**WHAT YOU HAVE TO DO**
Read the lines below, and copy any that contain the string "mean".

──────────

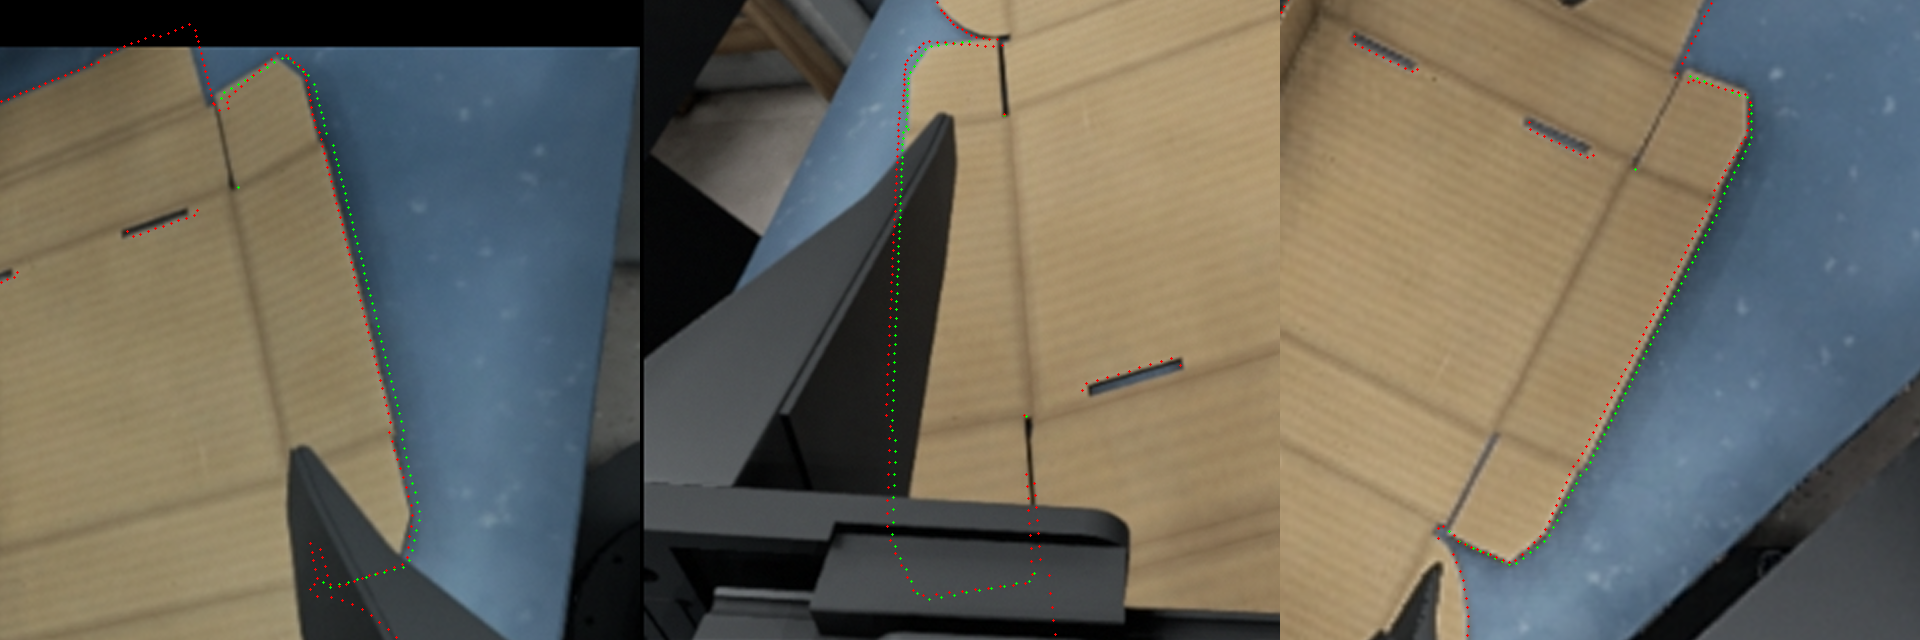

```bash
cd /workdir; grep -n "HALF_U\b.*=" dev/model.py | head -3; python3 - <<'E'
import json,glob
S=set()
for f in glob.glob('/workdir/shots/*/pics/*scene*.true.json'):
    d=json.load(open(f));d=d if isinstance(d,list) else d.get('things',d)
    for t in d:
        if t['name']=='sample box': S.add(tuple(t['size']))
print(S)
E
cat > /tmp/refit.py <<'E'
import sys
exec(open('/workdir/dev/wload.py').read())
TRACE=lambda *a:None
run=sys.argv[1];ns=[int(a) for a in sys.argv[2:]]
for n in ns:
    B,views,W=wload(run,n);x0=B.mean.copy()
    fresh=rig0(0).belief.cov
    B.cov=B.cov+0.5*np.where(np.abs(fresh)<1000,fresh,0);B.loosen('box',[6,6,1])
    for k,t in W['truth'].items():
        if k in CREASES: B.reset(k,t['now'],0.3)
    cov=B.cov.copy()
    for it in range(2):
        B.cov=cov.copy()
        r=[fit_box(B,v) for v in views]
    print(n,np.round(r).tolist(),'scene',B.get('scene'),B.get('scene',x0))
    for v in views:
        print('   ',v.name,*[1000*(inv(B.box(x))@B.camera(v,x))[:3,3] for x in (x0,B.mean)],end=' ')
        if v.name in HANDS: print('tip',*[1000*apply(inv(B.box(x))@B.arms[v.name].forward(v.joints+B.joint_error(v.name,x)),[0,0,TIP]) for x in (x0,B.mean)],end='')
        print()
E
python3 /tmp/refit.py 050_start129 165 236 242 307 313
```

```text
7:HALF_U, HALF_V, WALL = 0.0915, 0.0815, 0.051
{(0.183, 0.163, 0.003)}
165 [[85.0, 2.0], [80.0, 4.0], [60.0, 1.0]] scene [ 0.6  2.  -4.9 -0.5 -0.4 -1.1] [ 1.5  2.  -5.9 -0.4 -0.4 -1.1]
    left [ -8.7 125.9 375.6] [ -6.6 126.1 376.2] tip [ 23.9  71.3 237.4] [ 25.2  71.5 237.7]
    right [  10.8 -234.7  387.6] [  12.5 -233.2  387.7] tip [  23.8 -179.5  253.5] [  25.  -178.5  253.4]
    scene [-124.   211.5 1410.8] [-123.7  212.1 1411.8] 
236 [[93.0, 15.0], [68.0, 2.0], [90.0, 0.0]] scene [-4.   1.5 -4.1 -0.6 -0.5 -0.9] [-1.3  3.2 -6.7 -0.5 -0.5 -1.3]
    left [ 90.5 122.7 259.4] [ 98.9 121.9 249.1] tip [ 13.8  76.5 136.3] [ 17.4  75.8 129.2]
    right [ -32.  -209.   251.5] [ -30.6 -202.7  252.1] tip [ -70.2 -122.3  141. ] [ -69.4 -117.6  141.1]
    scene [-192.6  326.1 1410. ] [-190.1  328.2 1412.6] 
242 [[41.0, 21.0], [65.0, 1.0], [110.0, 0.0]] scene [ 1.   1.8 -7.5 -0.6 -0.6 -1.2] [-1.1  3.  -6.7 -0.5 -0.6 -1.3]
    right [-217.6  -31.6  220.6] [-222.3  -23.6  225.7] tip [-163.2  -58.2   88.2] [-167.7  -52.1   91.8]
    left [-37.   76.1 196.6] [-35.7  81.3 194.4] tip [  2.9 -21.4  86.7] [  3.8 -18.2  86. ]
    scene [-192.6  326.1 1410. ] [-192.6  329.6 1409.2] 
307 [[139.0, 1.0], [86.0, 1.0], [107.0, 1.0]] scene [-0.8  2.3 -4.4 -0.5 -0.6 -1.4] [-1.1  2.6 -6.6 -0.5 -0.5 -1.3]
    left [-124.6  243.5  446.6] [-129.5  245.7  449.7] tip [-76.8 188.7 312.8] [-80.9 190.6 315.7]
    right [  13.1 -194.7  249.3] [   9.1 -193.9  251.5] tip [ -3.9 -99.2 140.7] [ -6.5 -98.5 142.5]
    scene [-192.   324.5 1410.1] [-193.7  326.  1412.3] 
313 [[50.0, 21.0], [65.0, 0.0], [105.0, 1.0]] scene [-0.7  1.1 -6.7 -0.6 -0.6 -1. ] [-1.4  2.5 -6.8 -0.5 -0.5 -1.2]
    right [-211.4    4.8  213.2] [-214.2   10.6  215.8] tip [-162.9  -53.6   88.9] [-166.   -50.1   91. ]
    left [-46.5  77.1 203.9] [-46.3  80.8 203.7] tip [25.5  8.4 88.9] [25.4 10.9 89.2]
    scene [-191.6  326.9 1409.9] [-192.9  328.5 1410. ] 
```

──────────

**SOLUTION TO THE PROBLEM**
    B,views,W=wload(run,n);x0=B.mean.copy()
        print('   ',v.name,*[1000*(inv(B.box(x))@B.camera(v,x))[:3,3] for x in (x0,B.mean)],end=' ')
        if v.name in HANDS: print('tip',*[1000*apply(inv(B.box(x))@B.arms[v.name].forward(v.joints+B.joint_error(v.name,x)),[0,0,TIP]) for x in (x0,B.mean)],end='')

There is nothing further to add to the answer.